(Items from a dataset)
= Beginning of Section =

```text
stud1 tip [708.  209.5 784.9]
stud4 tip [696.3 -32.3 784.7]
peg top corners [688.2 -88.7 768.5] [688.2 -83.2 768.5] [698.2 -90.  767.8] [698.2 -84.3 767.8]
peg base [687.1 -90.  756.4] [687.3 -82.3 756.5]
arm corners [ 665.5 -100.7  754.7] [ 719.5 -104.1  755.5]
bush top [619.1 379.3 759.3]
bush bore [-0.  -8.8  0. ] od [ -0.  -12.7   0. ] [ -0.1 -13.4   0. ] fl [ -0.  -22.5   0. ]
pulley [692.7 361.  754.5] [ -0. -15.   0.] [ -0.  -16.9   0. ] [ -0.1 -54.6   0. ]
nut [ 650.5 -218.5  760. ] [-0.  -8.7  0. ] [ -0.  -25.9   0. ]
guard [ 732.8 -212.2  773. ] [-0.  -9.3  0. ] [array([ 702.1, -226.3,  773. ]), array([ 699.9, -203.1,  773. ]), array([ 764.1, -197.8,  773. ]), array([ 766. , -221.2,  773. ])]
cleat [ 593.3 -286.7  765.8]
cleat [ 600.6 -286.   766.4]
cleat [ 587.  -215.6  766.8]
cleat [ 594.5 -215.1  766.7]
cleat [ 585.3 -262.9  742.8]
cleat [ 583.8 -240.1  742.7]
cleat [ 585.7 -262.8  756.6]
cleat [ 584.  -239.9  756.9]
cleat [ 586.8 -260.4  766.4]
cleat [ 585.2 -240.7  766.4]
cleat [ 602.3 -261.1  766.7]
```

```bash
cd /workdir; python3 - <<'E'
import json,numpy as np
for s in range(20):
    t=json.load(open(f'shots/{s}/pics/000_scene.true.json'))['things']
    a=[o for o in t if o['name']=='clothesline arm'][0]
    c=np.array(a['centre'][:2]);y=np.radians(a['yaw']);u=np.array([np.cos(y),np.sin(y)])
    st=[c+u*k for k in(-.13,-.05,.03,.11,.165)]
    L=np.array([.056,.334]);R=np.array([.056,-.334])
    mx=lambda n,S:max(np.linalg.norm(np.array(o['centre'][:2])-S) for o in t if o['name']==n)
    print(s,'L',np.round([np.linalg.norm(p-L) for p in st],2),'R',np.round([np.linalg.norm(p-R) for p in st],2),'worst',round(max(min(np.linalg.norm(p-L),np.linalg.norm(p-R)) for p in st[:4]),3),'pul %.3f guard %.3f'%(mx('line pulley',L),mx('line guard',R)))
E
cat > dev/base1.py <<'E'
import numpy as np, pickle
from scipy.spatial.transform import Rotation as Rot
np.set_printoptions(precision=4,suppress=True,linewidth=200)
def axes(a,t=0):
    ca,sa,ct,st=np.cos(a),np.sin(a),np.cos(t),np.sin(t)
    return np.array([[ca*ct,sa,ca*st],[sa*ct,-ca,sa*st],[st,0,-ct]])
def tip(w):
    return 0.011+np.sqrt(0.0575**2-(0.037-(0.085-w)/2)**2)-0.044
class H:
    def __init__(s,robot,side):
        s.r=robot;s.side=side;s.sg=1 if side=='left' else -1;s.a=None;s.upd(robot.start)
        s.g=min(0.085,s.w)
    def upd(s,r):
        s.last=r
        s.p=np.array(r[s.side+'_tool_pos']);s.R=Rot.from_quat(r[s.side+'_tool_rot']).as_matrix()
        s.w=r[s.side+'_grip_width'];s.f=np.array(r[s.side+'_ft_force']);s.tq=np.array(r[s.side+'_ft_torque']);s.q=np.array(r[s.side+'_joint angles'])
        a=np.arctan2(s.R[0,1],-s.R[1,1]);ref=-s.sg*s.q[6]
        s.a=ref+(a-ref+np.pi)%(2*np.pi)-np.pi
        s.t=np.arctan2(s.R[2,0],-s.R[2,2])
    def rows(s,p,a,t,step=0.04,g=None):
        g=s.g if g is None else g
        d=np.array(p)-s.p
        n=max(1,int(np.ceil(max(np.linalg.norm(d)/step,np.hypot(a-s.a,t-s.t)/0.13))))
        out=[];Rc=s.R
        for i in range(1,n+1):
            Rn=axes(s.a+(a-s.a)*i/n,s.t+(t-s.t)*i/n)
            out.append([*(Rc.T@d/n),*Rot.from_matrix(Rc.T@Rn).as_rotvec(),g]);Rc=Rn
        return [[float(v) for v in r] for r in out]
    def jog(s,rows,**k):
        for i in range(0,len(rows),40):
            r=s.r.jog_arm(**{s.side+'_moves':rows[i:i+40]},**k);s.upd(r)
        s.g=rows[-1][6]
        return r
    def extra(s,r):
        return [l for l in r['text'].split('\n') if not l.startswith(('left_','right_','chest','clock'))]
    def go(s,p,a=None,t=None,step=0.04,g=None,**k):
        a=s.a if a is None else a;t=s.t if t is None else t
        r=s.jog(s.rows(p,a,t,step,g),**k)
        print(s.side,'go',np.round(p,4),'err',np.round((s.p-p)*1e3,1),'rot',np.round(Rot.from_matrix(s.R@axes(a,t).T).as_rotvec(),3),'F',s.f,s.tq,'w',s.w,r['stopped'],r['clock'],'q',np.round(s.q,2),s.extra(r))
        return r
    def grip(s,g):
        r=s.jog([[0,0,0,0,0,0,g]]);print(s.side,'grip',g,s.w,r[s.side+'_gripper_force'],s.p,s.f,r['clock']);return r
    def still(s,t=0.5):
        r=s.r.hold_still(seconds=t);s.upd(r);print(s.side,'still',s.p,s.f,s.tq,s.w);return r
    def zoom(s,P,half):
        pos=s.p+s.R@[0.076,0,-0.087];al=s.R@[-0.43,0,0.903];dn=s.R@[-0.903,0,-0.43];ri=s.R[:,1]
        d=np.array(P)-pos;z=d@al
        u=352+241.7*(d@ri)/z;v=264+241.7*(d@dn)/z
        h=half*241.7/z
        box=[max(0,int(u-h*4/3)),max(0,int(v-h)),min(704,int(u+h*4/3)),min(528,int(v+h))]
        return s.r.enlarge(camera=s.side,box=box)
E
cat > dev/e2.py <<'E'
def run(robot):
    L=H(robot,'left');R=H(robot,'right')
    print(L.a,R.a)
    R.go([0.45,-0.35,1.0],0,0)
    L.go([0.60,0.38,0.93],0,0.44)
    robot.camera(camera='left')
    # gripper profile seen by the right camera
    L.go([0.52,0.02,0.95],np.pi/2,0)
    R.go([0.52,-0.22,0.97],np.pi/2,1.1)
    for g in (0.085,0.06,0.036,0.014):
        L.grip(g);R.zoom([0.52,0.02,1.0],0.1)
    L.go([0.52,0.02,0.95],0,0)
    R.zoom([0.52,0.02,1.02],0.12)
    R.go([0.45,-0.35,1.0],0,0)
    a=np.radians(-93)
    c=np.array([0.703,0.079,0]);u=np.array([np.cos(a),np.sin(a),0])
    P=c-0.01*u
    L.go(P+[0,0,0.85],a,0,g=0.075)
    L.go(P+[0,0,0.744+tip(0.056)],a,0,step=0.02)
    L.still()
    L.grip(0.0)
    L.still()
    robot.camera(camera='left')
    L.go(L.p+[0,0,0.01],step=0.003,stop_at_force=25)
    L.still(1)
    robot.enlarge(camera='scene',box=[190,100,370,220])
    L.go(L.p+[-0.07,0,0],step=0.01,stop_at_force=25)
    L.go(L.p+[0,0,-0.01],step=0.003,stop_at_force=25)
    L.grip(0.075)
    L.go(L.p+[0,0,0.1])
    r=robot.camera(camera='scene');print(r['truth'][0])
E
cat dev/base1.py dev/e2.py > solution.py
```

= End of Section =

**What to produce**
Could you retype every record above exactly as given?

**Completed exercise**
```text
stud1 tip [708.  209.5 784.9]
stud4 tip [696.3 -32.3 784.7]
peg top corners [688.2 -88.7 768.5] [688.2 -83.2 768.5] [698.2 -90.  767.8] [698.2 -84.3 767.8]
peg base [687.1 -90.  756.4] [687.3 -82.3 756.5]
arm corners [ 665.5 -100.7  754.7] [ 719.5 -104.1  755.5]
bush top [619.1 379.3 759.3]
bush bore [-0.  -8.8  0. ] od [ -0.  -12.7   0. ] [ -0.1 -13.4   0. ] fl [ -0.  -22.5   0. ]
pulley [692.7 361.  754.5] [ -0. -15.   0.] [ -0.  -16.9   0. ] [ -0.1 -54.6   0. ]
nut [ 650.5 -218.5  760. ] [-0.  -8.7  0. ] [ -0.  -25.9   0. ]
guard [ 732.8 -212.2  773. ] [-0.  -9.3  0. ] [array([ 702.1, -226.3,  773. ]), array([ 699.9, -203.1,  773. ]), array([ 764.1, -197.8,  773. ]), array([ 766. , -221.2,  773. ])]
cleat [ 593.3 -286.7  765.8]
cleat [ 600.6 -286.   766.4]
cleat [ 587.  -215.6  766.8]
cleat [ 594.5 -215.1  766.7]
cleat [ 585.3 -262.9  742.8]
cleat [ 583.8 -240.1  742.7]
cleat [ 585.7 -262.8  756.6]
cleat [ 584.  -239.9  756.9]
cleat [ 586.8 -260.4  766.4]
cleat [ 585.2 -240.7  766.4]
cleat [ 602.3 -261.1  766.7]
```

```bash
cd /workdir; python3 - <<'E'
import json,numpy as np
for s in range(20):
    t=json.load(open(f'shots/{s}/pics/000_scene.true.json'))['things']
    a=[o for o in t if o['name']=='clothesline arm'][0]
    c=np.array(a['centre'][:2]);y=np.radians(a['yaw']);u=np.array([np.cos(y),np.sin(y)])
    st=[c+u*k for k in(-.13,-.05,.03,.11,.165)]
    L=np.array([.056,.334]);R=np.array([.056,-.334])
    mx=lambda n,S:max(np.linalg.norm(np.array(o['centre'][:2])-S) for o in t if o['name']==n)
    print(s,'L',np.round([np.linalg.norm(p-L) for p in st],2),'R',np.round([np.linalg.norm(p-R) for p in st],2),'worst',round(max(min(np.linalg.norm(p-L),np.linalg.norm(p-R)) for p in st[:4]),3),'pul %.3f guard %.3f'%(mx('line pulley',L),mx('line guard',R)))
E
cat > dev/base1.py <<'E'
import numpy as np, pickle
from scipy.spatial.transform import Rotation as Rot
np.set_printoptions(precision=4,suppress=True,linewidth=200)
def axes(a,t=0):
    ca,sa,ct,st=np.cos(a),np.sin(a),np.cos(t),np.sin(t)
    return np.array([[ca*ct,sa,ca*st],[sa*ct,-ca,sa*st],[st,0,-ct]])
def tip(w):
    return 0.011+np.sqrt(0.0575**2-(0.037-(0.085-w)/2)**2)-0.044
class H:
    def __init__(s,robot,side):
        s.r=robot;s.side=side;s.sg=1 if side=='left' else -1;s.a=None;s.upd(robot.start)
        s.g=min(0.085,s.w)
    def upd(s,r):
        s.last=r
        s.p=np.array(r[s.side+'_tool_pos']);s.R=Rot.from_quat(r[s.side+'_tool_rot']).as_matrix()
        s.w=r[s.side+'_grip_width'];s.f=np.array(r[s.side+'_ft_force']);s.tq=np.array(r[s.side+'_ft_torque']);s.q=np.array(r[s.side+'_joint angles'])
        a=np.arctan2(s.R[0,1],-s.R[1,1]);ref=-s.sg*s.q[6]
        s.a=ref+(a-ref+np.pi)%(2*np.pi)-np.pi
        s.t=np.arctan2(s.R[2,0],-s.R[2,2])
    def rows(s,p,a,t,step=0.04,g=None):
        g=s.g if g is None else g
        d=np.array(p)-s.p
        n=max(1,int(np.ceil(max(np.linalg.norm(d)/step,np.hypot(a-s.a,t-s.t)/0.13))))
        out=[];Rc=s.R
        for i in range(1,n+1):
            Rn=axes(s.a+(a-s.a)*i/n,s.t+(t-s.t)*i/n)
            out.append([*(Rc.T@d/n),*Rot.from_matrix(Rc.T@Rn).as_rotvec(),g]);Rc=Rn
        return [[float(v) for v in r] for r in out]
    def jog(s,rows,**k):
        for i in range(0,len(rows),40):
            r=s.r.jog_arm(**{s.side+'_moves':rows[i:i+40]},**k);s.upd(r)
        s.g=rows[-1][6]
        return r
    def extra(s,r):
        return [l for l in r['text'].split('\n') if not l.startswith(('left_','right_','chest','clock'))]
    def go(s,p,a=None,t=None,step=0.04,g=None,**k):
        a=s.a if a is None else a;t=s.t if t is None else t
        r=s.jog(s.rows(p,a,t,step,g),**k)
        print(s.side,'go',np.round(p,4),'err',np.round((s.p-p)*1e3,1),'rot',np.round(Rot.from_matrix(s.R@axes(a,t).T).as_rotvec(),3),'F',s.f,s.tq,'w',s.w,r['stopped'],r['clock'],'q',np.round(s.q,2),s.extra(r))
        return r
    def grip(s,g):
        r=s.jog([[0,0,0,0,0,0,g]]);print(s.side,'grip',g,s.w,r[s.side+'_gripper_force'],s.p,s.f,r['clock']);return r
    def still(s,t=0.5):
        r=s.r.hold_still(seconds=t);s.upd(r);print(s.side,'still',s.p,s.f,s.tq,s.w);return r
    def zoom(s,P,half):
        pos=s.p+s.R@[0.076,0,-0.087];al=s.R@[-0.43,0,0.903];dn=s.R@[-0.903,0,-0.43];ri=s.R[:,1]
        d=np.array(P)-pos;z=d@al
        u=352+241.7*(d@ri)/z;v=264+241.7*(d@dn)/z
        h=half*241.7/z
        box=[max(0,int(u-h*4/3)),max(0,int(v-h)),min(704,int(u+h*4/3)),min(528,int(v+h))]
        return s.r.enlarge(camera=s.side,box=box)
E
cat > dev/e2.py <<'E'
def run(robot):
    L=H(robot,'left');R=H(robot,'right')
    print(L.a,R.a)
    R.go([0.45,-0.35,1.0],0,0)
    L.go([0.60,0.38,0.93],0,0.44)
    robot.camera(camera='left')
    # gripper profile seen by the right camera
    L.go([0.52,0.02,0.95],np.pi/2,0)
    R.go([0.52,-0.22,0.97],np.pi/2,1.1)
    for g in (0.085,0.06,0.036,0.014):
        L.grip(g);R.zoom([0.52,0.02,1.0],0.1)
    L.go([0.52,0.02,0.95],0,0)
    R.zoom([0.52,0.02,1.02],0.12)
    R.go([0.45,-0.35,1.0],0,0)
    a=np.radians(-93)
    c=np.array([0.703,0.079,0]);u=np.array([np.cos(a),np.sin(a),0])
    P=c-0.01*u
    L.go(P+[0,0,0.85],a,0,g=0.075)
    L.go(P+[0,0,0.744+tip(0.056)],a,0,step=0.02)
    L.still()
    L.grip(0.0)
    L.still()
    robot.camera(camera='left')
    L.go(L.p+[0,0,0.01],step=0.003,stop_at_force=25)
    L.still(1)
    robot.enlarge(camera='scene',box=[190,100,370,220])
    L.go(L.p+[-0.07,0,0],step=0.01,stop_at_force=25)
    L.go(L.p+[0,0,-0.01],step=0.003,stop_at_force=25)
    L.grip(0.075)
    L.go(L.p+[0,0,0.1])
    r=robot.camera(camera='scene');print(r['truth'][0])
E
cat dev/base1.py dev/e2.py > solution.py
```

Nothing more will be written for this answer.